LES LIENS ENTRE ILLUSTRATION ET CARTOGRAPHIE
Le recours à l’illustration permet, dans une certaine mesure, de s’affranchir de la légende. Car l’illustration peut matérialiser des concepts, les montrer. Et elle le fait mieux que la cartographie classique qui s’appuie sur des symboles, dont la compréhension passe par la lecture de la légende. Ainsi, un enfant qui travaille, un Parlement composé de beaucoup de femmes, des glaciers qui fondent ou une île inondée par la mer seront plus simples à appréhender pour le lecteur avec le recours à l’illustration. À l’inverse, la cartographie a beaucoup à apporter à l’illustration et c’est elle qui va permettre de passer de la carte « où ? » à la carte « qui, comment, pourquoi ? », en déployant ses outils pour classer, ordonner ou relier les éléments entre eux. Ainsi, plus un dessin est gros, plus la donnée qu’il représente est importante ; plus les dessins sont serrés, plus le phénomène est dense ; les dessins de même couleur appartiennent à une même catégorie, etc. Nous sommes ici au coeur de notre démarche : semer les germes de la représentation classique des données que les enfants seront amenés à expérimenter plus tard et en faire des lecteurs aguerris de ce langage.

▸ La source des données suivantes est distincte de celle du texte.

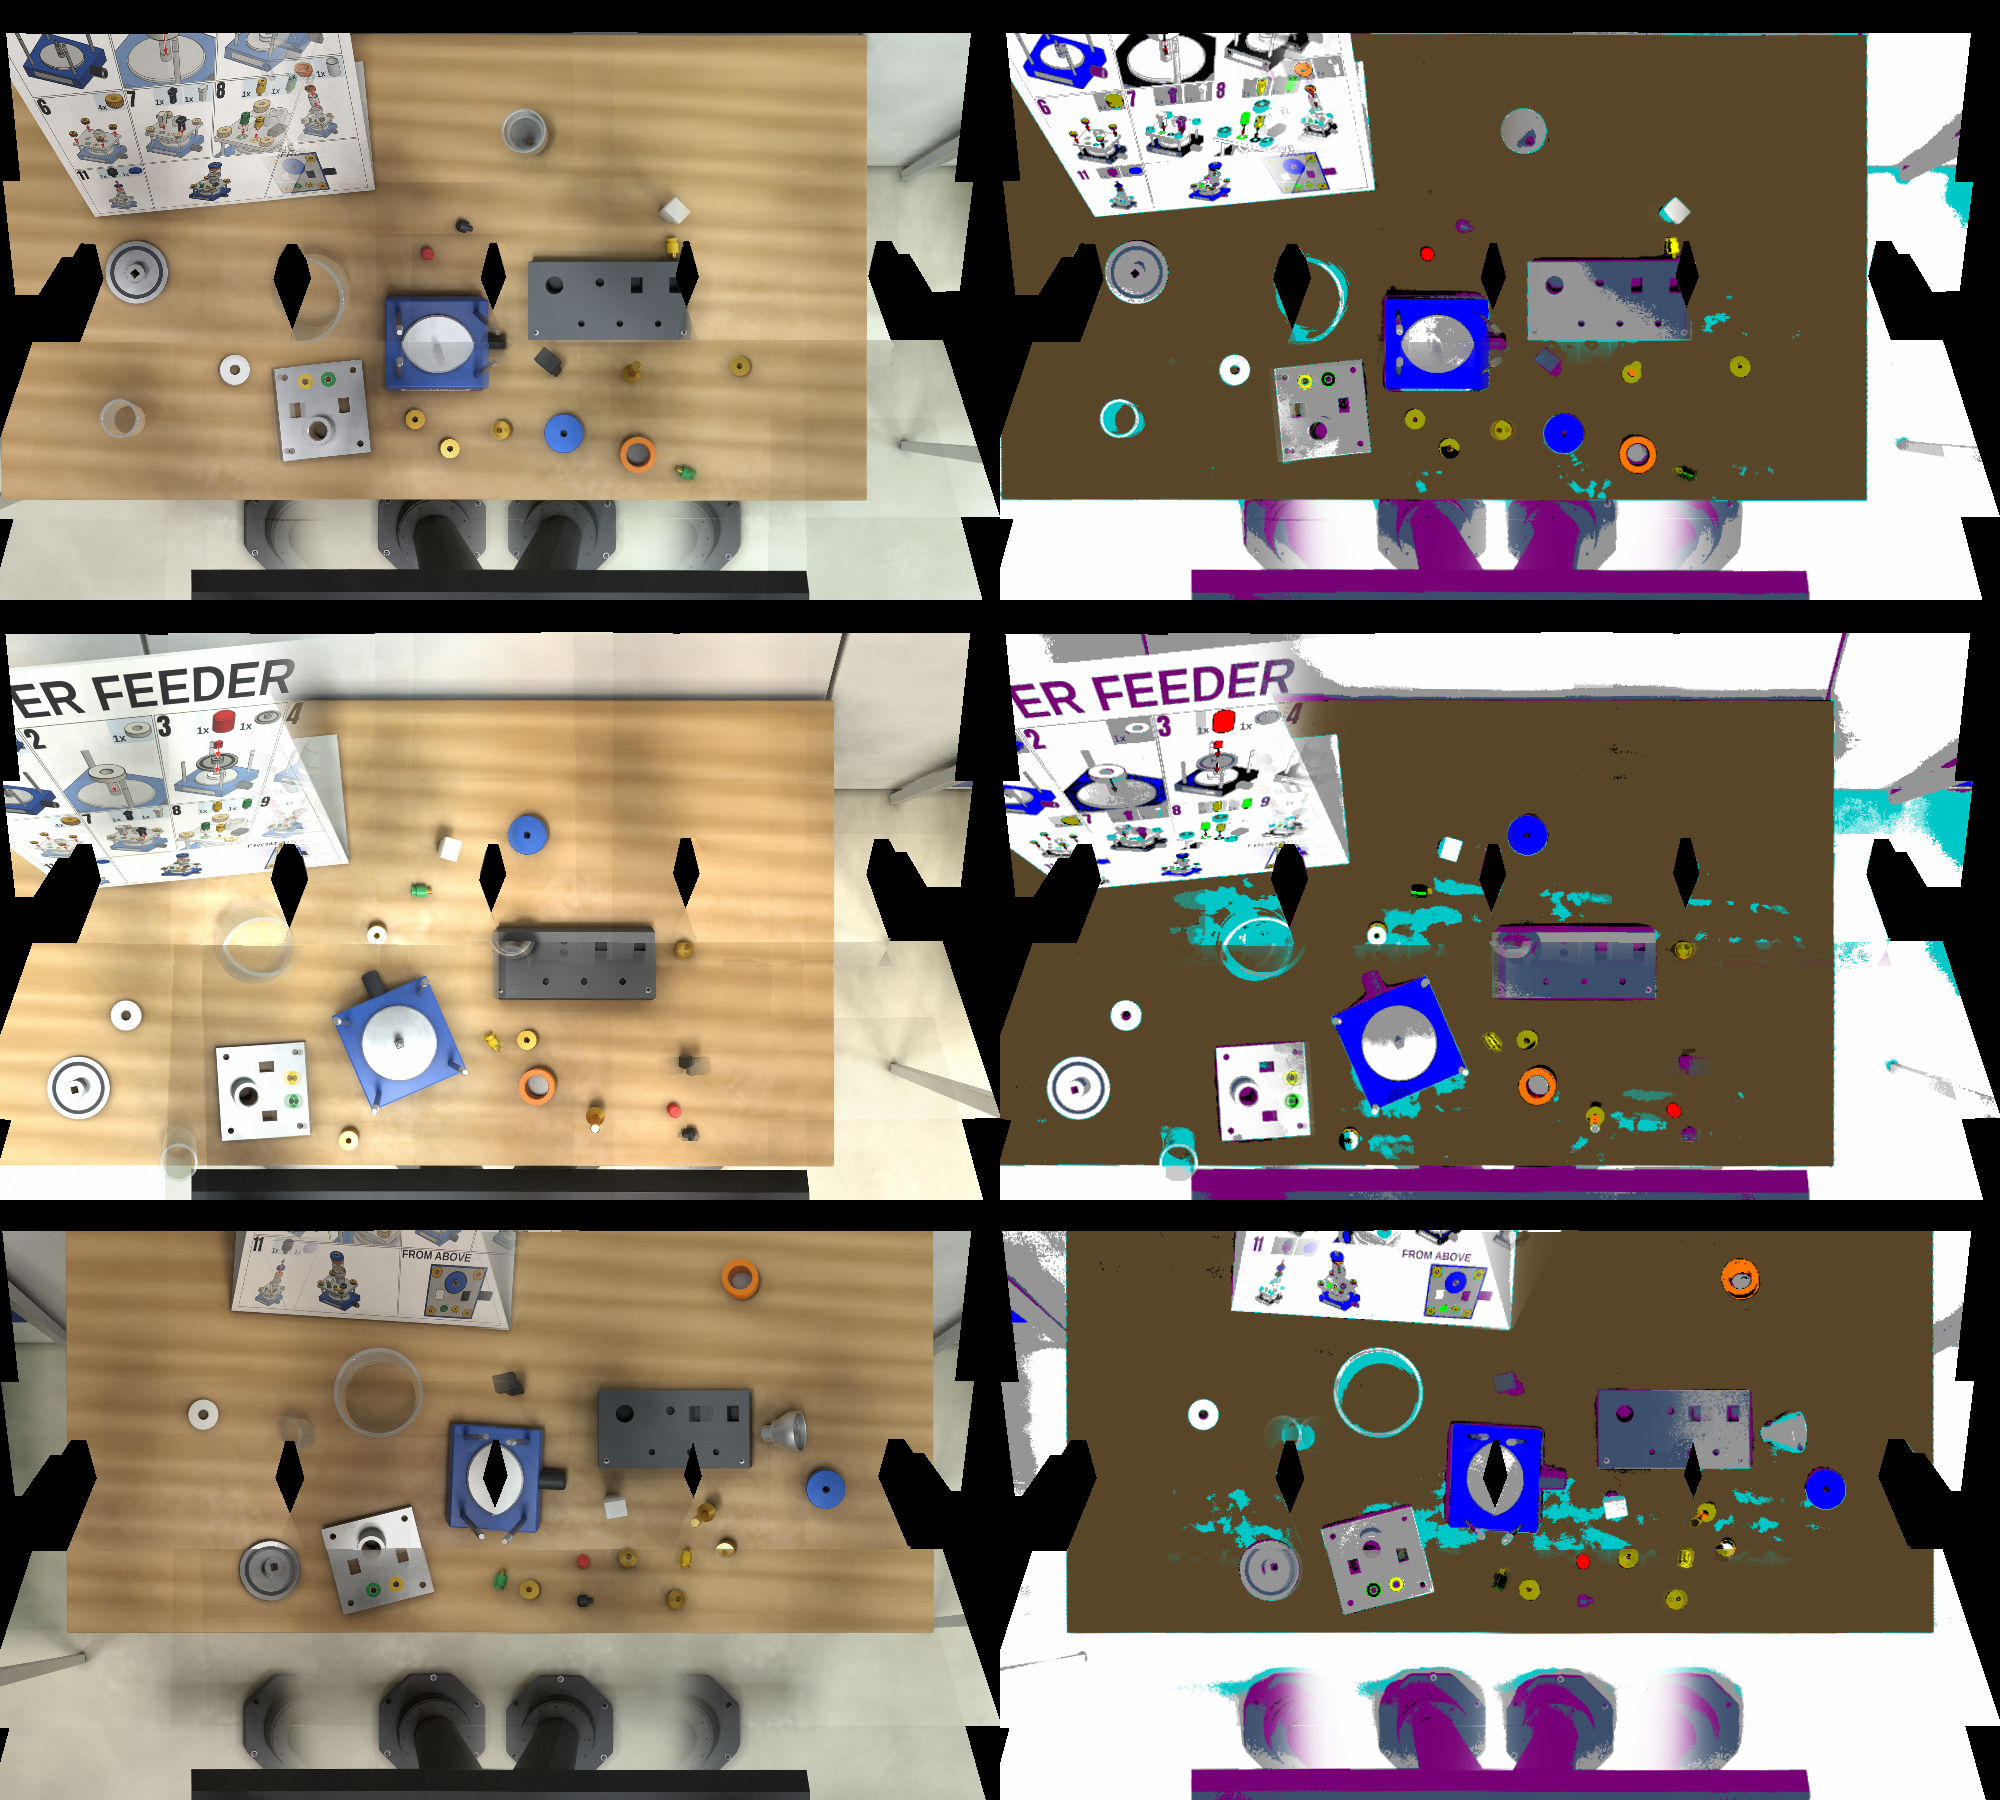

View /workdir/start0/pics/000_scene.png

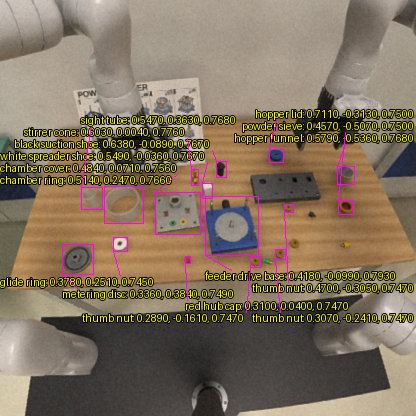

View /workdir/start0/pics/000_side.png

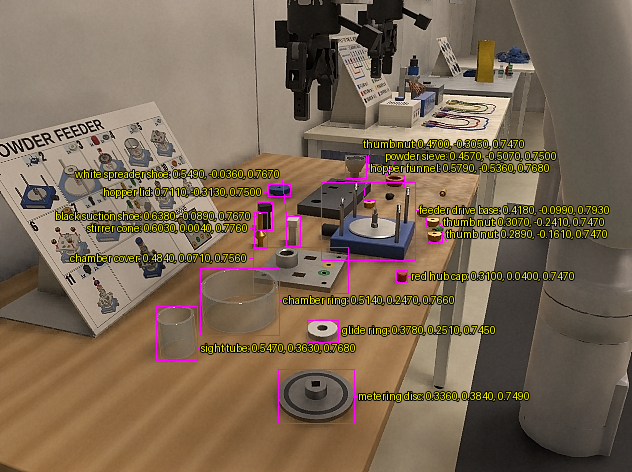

Il semble donc nécessaire pour les cartographes, en lien avec les illustrateurs, d’investir ce champ de la cartographie à destination des plus jeunes. Nous avons beaucoup de choses à y apporter et à inventer pour que, dans notre époque marquée par la démocratisation de la représentation des données (pour le meilleur comme pour le pire), les enfants soient amenés tôt à lire et à comprendre ces supports complexes d’information et de discours que sont les cartes.